Here’s a thing I wrote in 2016, and despite a lot of shitty events globally and incredibly dark mental/emotional states personally, pretty much sums up my year. Happy New Year, y’all. Here’s to 2017.
Once upon a time I built a house, made of wood and wool, and within that house I built a couch, a small couch, just the length of myself from tip to toe (a happy accident) and on a dark and stormy night (strange shadowdance of branches through the window at every lightning flash) I lay upon it.
Memory of other nights: streetlight shining in through slats of white plastic blinds, the wax and wane of headlights across dark shadowed walls. Blinking electric clocks, surreptitious screen shine of lover or husband checking their phone, sirens, low throb of bass from a neighbor or passing car, the click of a lighter on the front porch, soft woosh of the refrigerator door opening and closing. Green of money, not moss.

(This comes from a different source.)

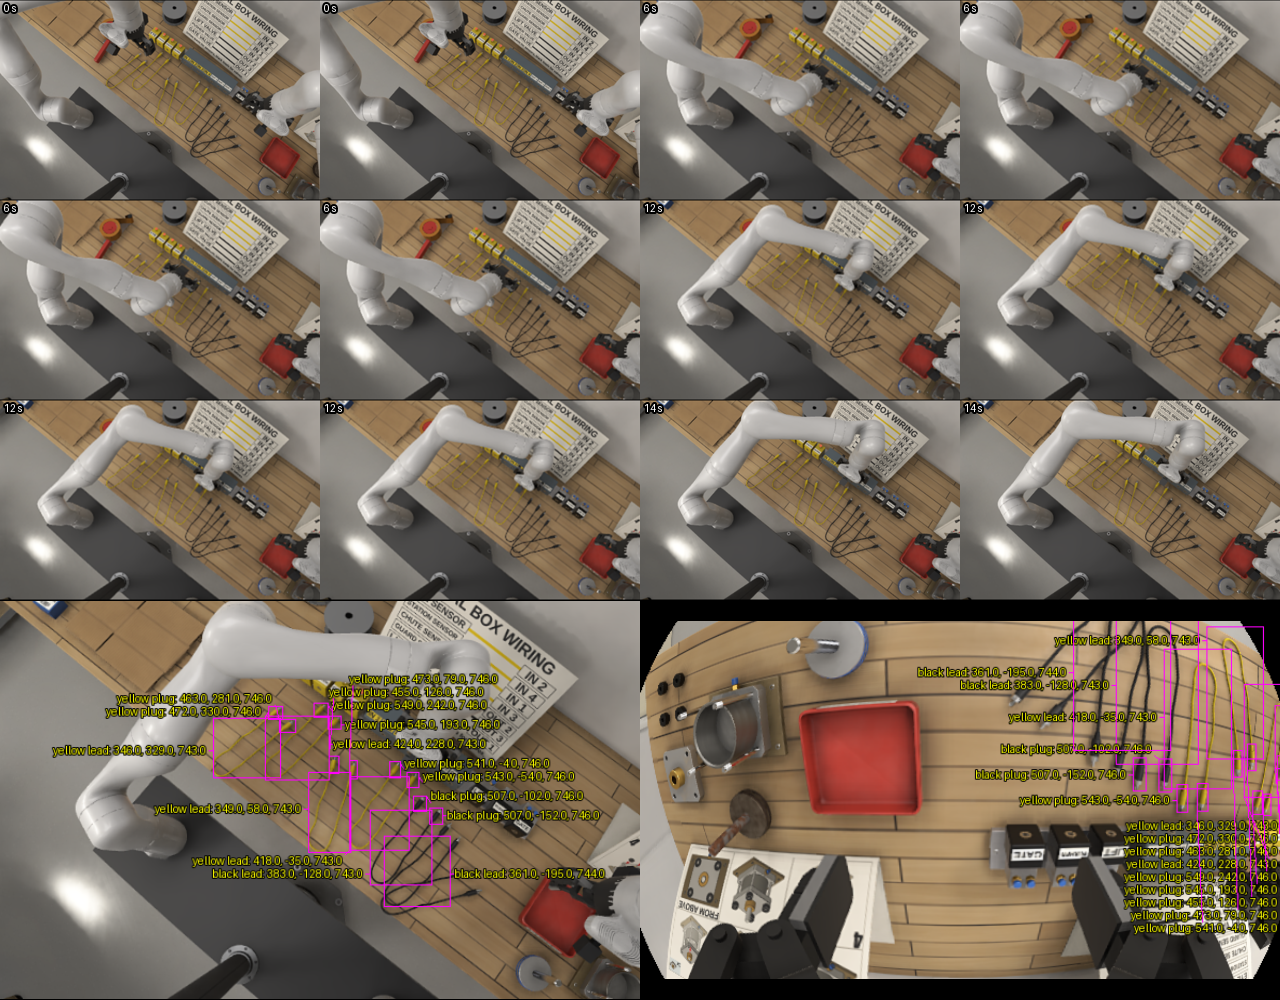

Loneliness like a hole in the world.
From the tiny couch I can hear, just on the other side of the wall, the steady dripdripdripdripdrip of water from the edge of the porch awning and small cascades and waterfalls coming down the trees. Rain on the metal roof is a staccato thunder echoing through the small space. A comforting loudness. Water is life.
This place I’ve found: silverglow through the skylight on full moon nights, fir branches reaching through the open window to rest on my cheek as I sleep, the soft crunch of deer hooves on the leaves, the hoot and call of owl and coyote all night.
Loneliness still but loneliness of an animal wanting to be touched, the longing of an alive thing that found life like a gift already unwrapped and given freely.
I’ve fallen asleep and a BOOM just overhead has me standing at the window before I know I am awake. The sky is starting to lighten and I can see trunks bend and branches thrash in the wind. I watch the trees and the trees watch me back. They seem to be enjoying themselves in this wild rumpus storm. I stay there for a long time, upright and swaying, one hand to the water-streaked glass, holding my place amongst the dancers in this moment between waking and sleeping, between dark and light, between human and other.
Wet moss green ferns rise reaching toward the shuttered sun shining behind grey clouds, water gone wild in the wind and the weather, awake aware alive alife. There is something here that we cannot feel without attention.
What if: it wasn’t something that had to be thought.
What if: it was only something that had to be felt.
What if: it wasn’t something that had to be decided.
What if: it was only something that had to be breathed.
I wake again at midmorning to a house gone green with tree-washed sunlight. Like being underwater. Outside the forest has stopped thrashing and dances gently. Golden leaves fall like snow. I hold my hand up to my face and watch the shadows play across my skin. There is a presence here with me that never leaves. Loneliness is a lack of seeing. Despair is a small grey room. The wild rumpus goes on with or without us.
The dancers reach out their hands (webs of moss between their fingers). Will you reach back?